Many businesses will use "that's not our customer" as an excuse. They think people with disabilities aren't their audience. If their website works for them, then that's good enough. They think that ticking all the boxes in the WCAG makes their website accessible and usable by people with disabilities.

They think the accessibility statement is where the work ends.

I believe this is where the work begins!

The problem is we turned a list of guidelines into a set of prescriptive rules. We stopped thinking about who our website is for and started thinking about how to check the boxes. As if seeing all those checkmarks will ensure the website works for the average user.

There is no average, normal user! People don't have special needs. They just have needs. I believe being accessible means being responsive to the differences in people and their abilities.

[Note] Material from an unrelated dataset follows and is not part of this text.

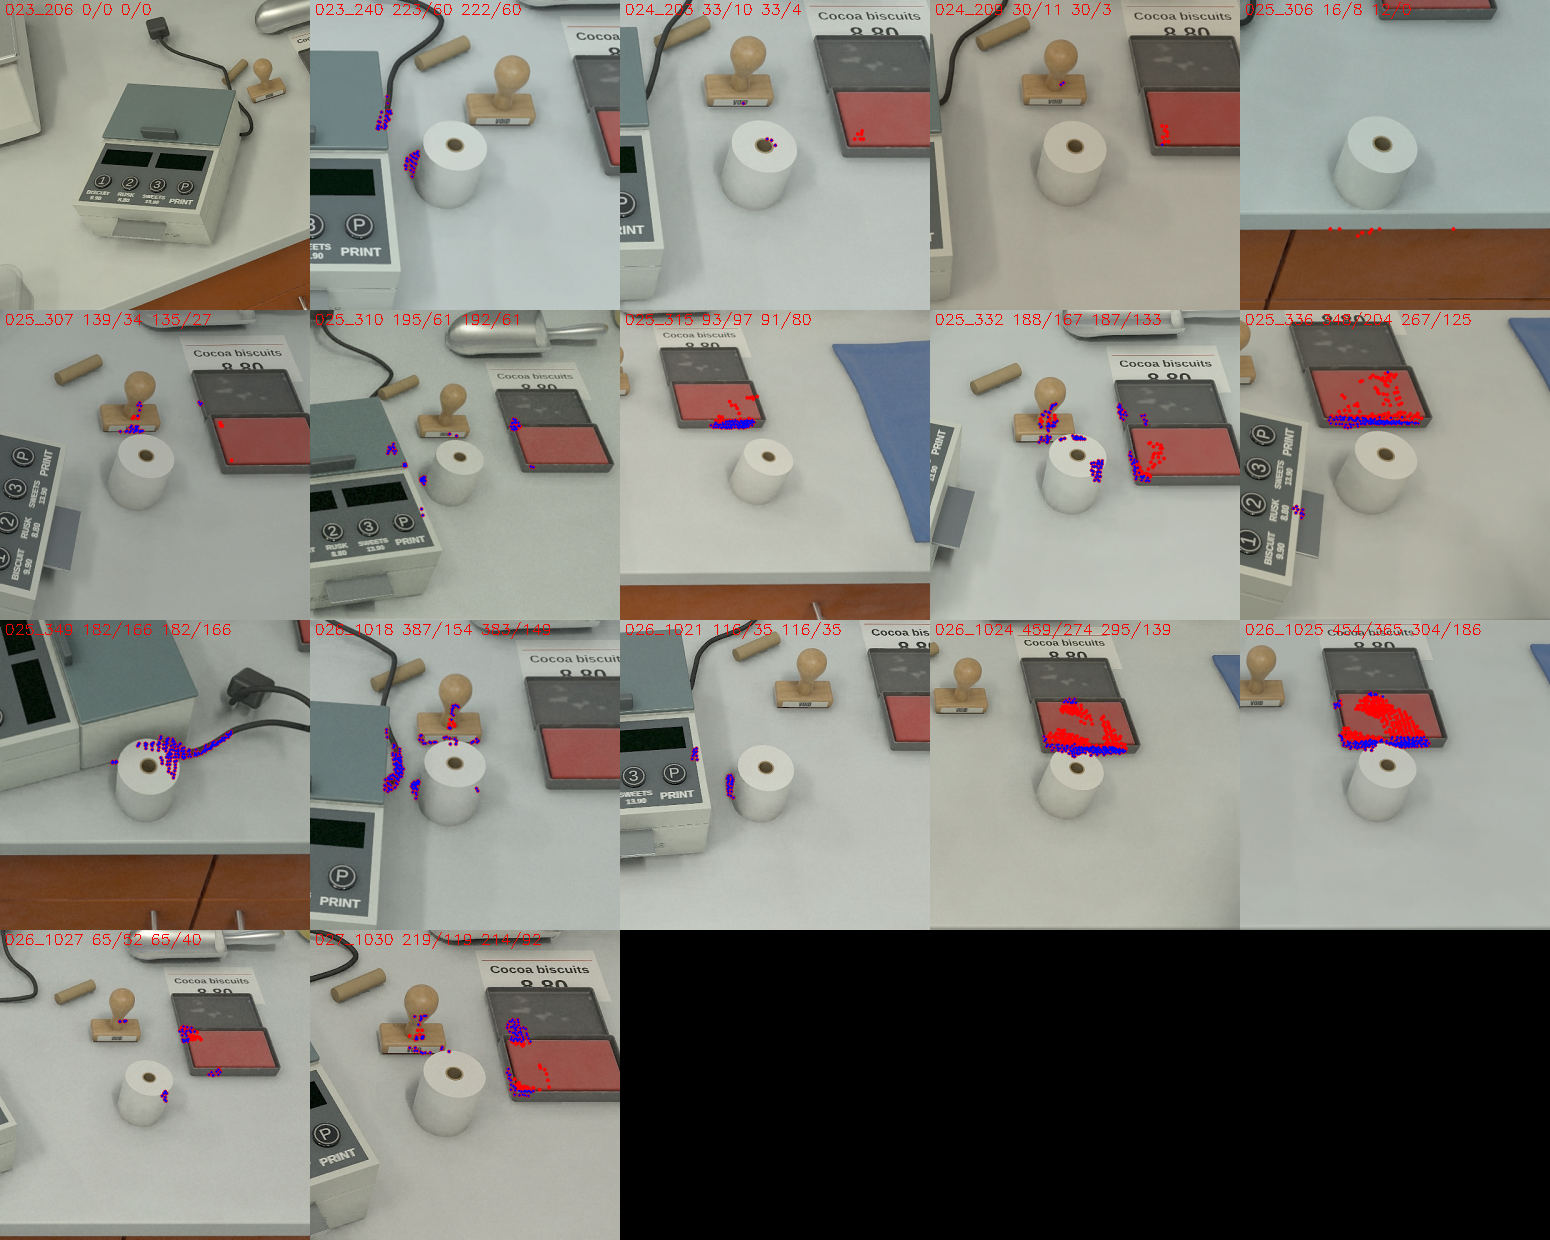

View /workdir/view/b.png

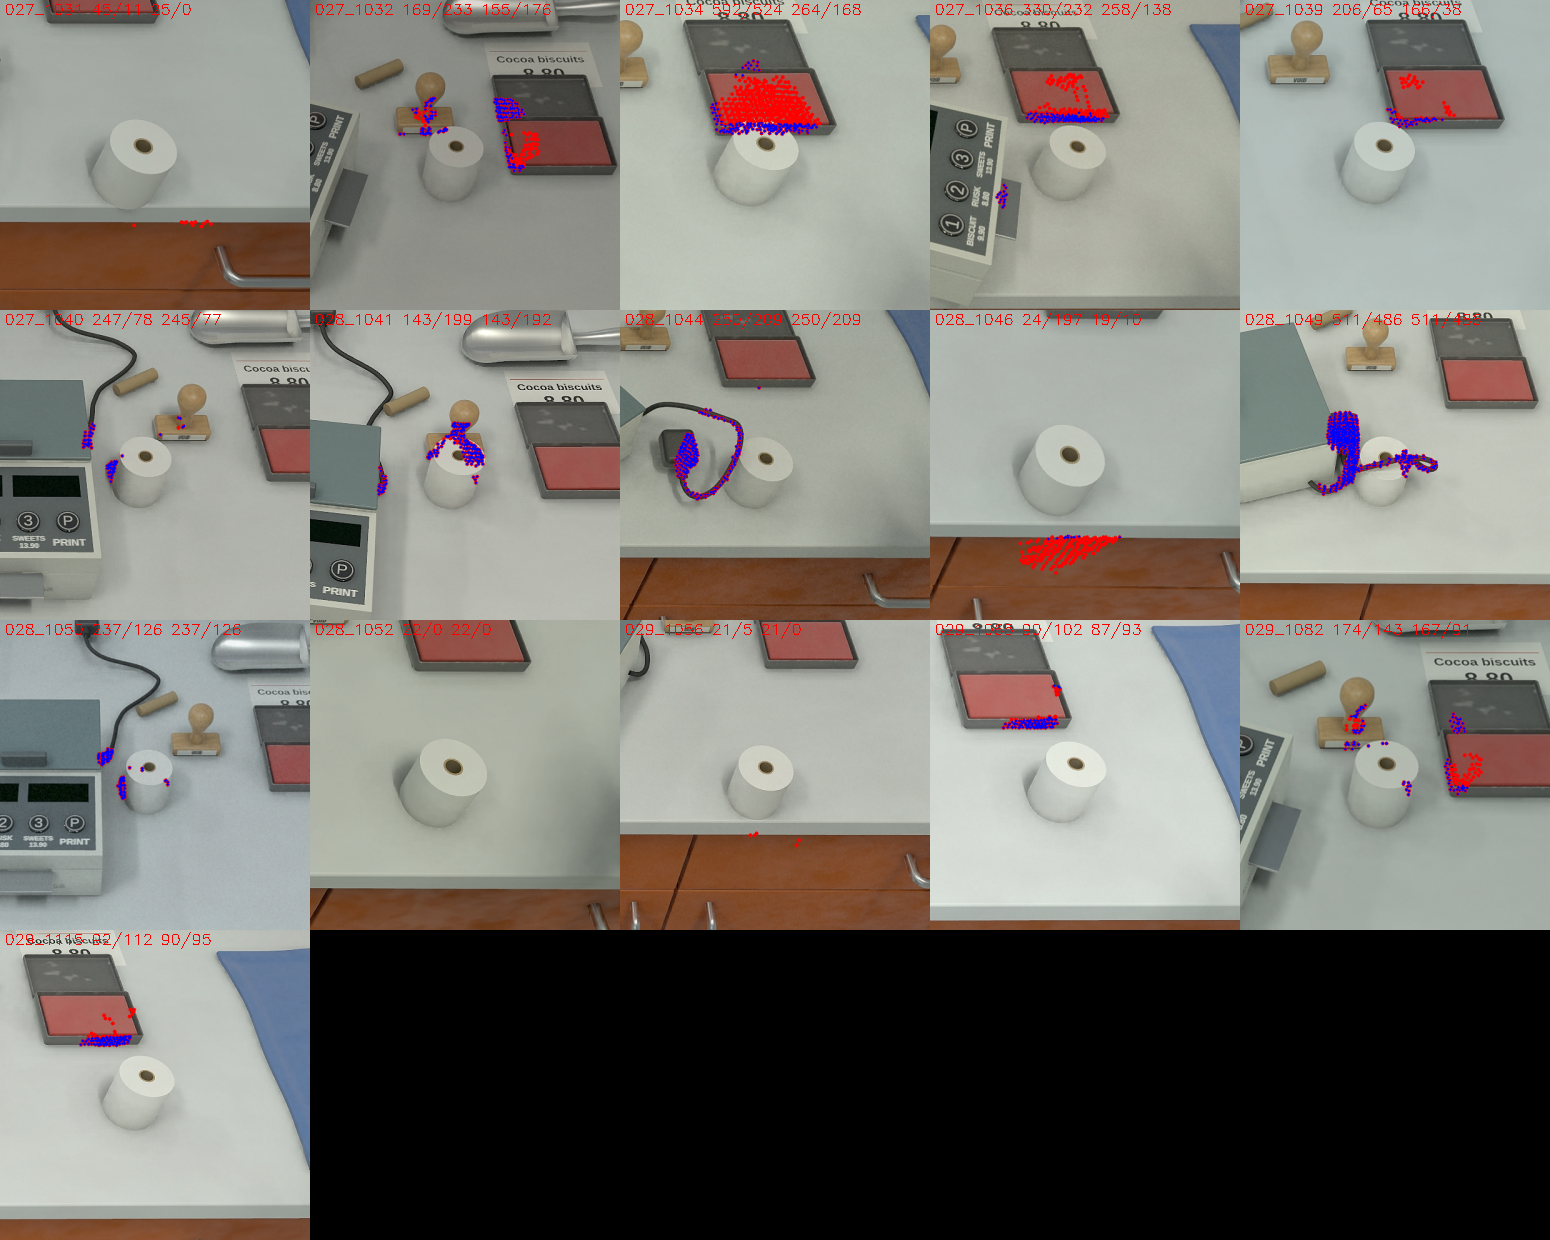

I believe an integrated approach is far superior to the build it, audit it, remediate it method. But we have to start somehwere and more often than not, we've already built something when we realise we haven't considered all our users.

Accessibility is a catalyst. For appealing to a broader market, for increasing your brand reputation, and for making the web better. It's not something we can afford to ignore and it's not something best dealt with in crisis mode, because waiting for a crisis is expensive and risky. We don't have to fix everything all at once. But we need to start somewhere. And the sooner, the better.

This isn't someone else's job! Everyone on our team is responsible for making sure the website works for everyone. It takes a whole team to build accessible software.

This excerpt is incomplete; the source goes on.